PPC Campaign Scares Up Big Profits

Halloween XPress

Holiday sales might have been slow for Halloween Express if not for pay-per-click advertising. Brad Butler, the company's chief operating officer, has his hand in several businesses -- from awards to wine -- and he plans to spend about $1 million this year and get more than every penny back on the investment.

Halloween Express is online, and also has 250 seasonal retail stores. September and October are the peak period -- he spends more than 90% of his Google AdWords budget during these two months.

Butler taught himself how to use AdWords. He dedicates about 35% of the overall marketing budget to AdWords, and attributes about 20% of site traffic to the campaigns. Managing about 5,000 keywords helps him to differentiate the business from larger advertisers and capture every relevant costume query possible including sexy, adult and even plus size and religious -- words that big-box retailers might avoid.

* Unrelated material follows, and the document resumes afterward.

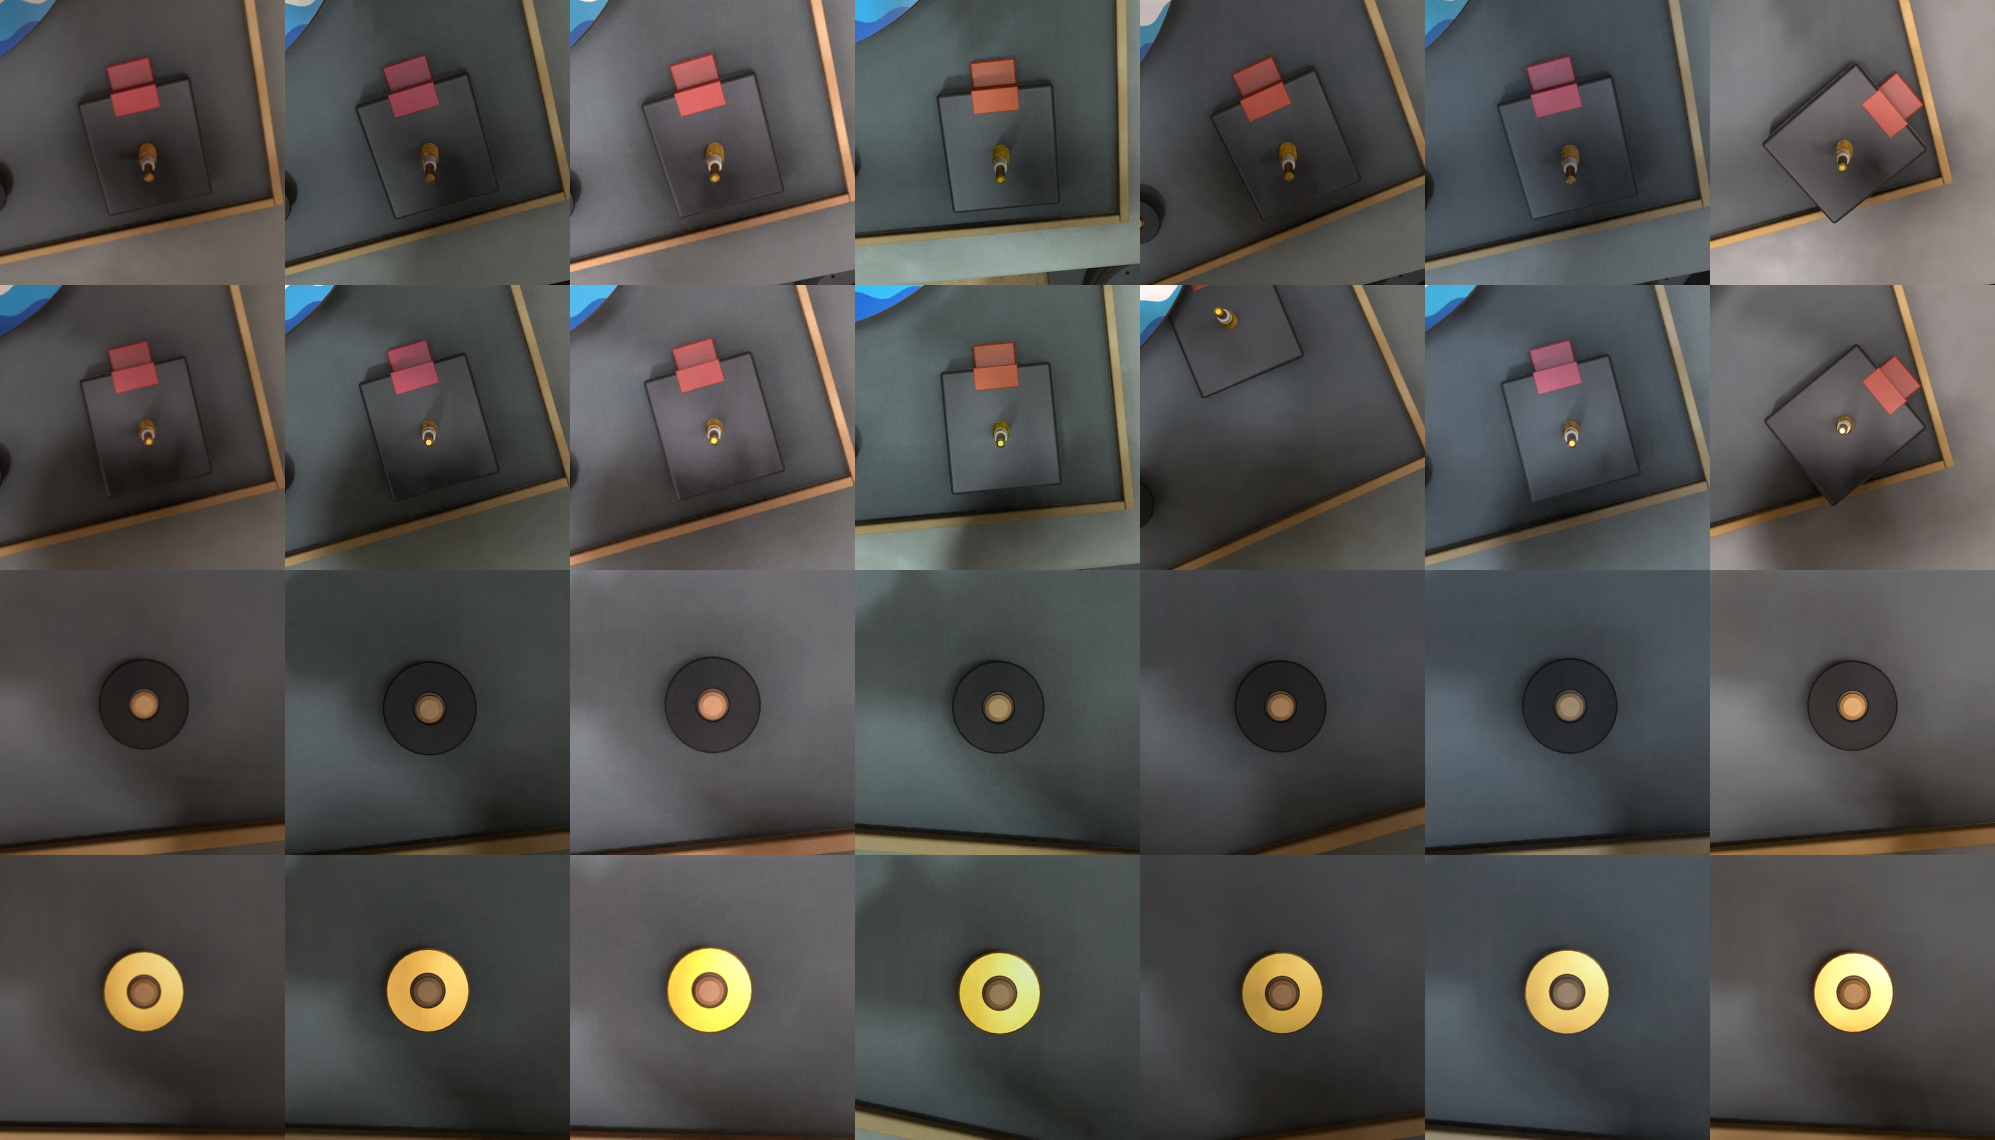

"We also use negative keywords to filter out the pornography, so we don't get all the perverts coming to our site wasting our money," Butler says.

Butler merely bids on popular terms that consumers search on -- no slang or offensive language. He takes the search terms directly from the various search engine databases and cross-links them against the items they have in their database. The objective with any of these PPC campaigns is to bring people who are looking for items that Halloween Express sells to the site.

Without paid search, small businesses are hard-pressed to compete against the likes of Wal-Mart and Target, according to Butler. AdWords, along with search engine optimization techniques, puts small businesses in the game. They can't afford to buy television, radio and print, but they can afford an AdWords campaign because the company sets the parameters, limits and modifies on the fly. "If you don't see performance, you turn it off," he says. "It's as close to a sure thing in the advertising world as you're going to find."

During a typical Halloween season, about 40% of sales come from PPC campaigns, with more than 100% return. Butler never loses money on the campaigns. This year, he will have spent nearly $1 million on paid-search campaigns. Granted, Butler has been at it since 2004.

There are challenges. Butler warns people who want to use paid search to be sure to understand how it works. Test the campaign. "In the beginning, I put a high cap on the campaign, and before I knew it, I was losing money," he says. "I monitor it day and night because -- bam, you need to make sure you don't spend $10,000 on a campaign you don't need."

If people don't know what they are doing they can lose their shirts, "big time," he says. AdWords doesn't necessarily outperform in paid-search conversion rates. Butler also runs paid-search campaigns on Yahoo and Microsoft; they just don't get the traffic that Google does. Butler's budget for Yahoo in October was $50,000, but he spent about $25,000. Both Yahoo and Microsoft lack in support for pay-per-click campaigns -- one reason that he puts more of the ad budget toward Google.

The PPC campaigns run year-round, but they are refined and adjusted.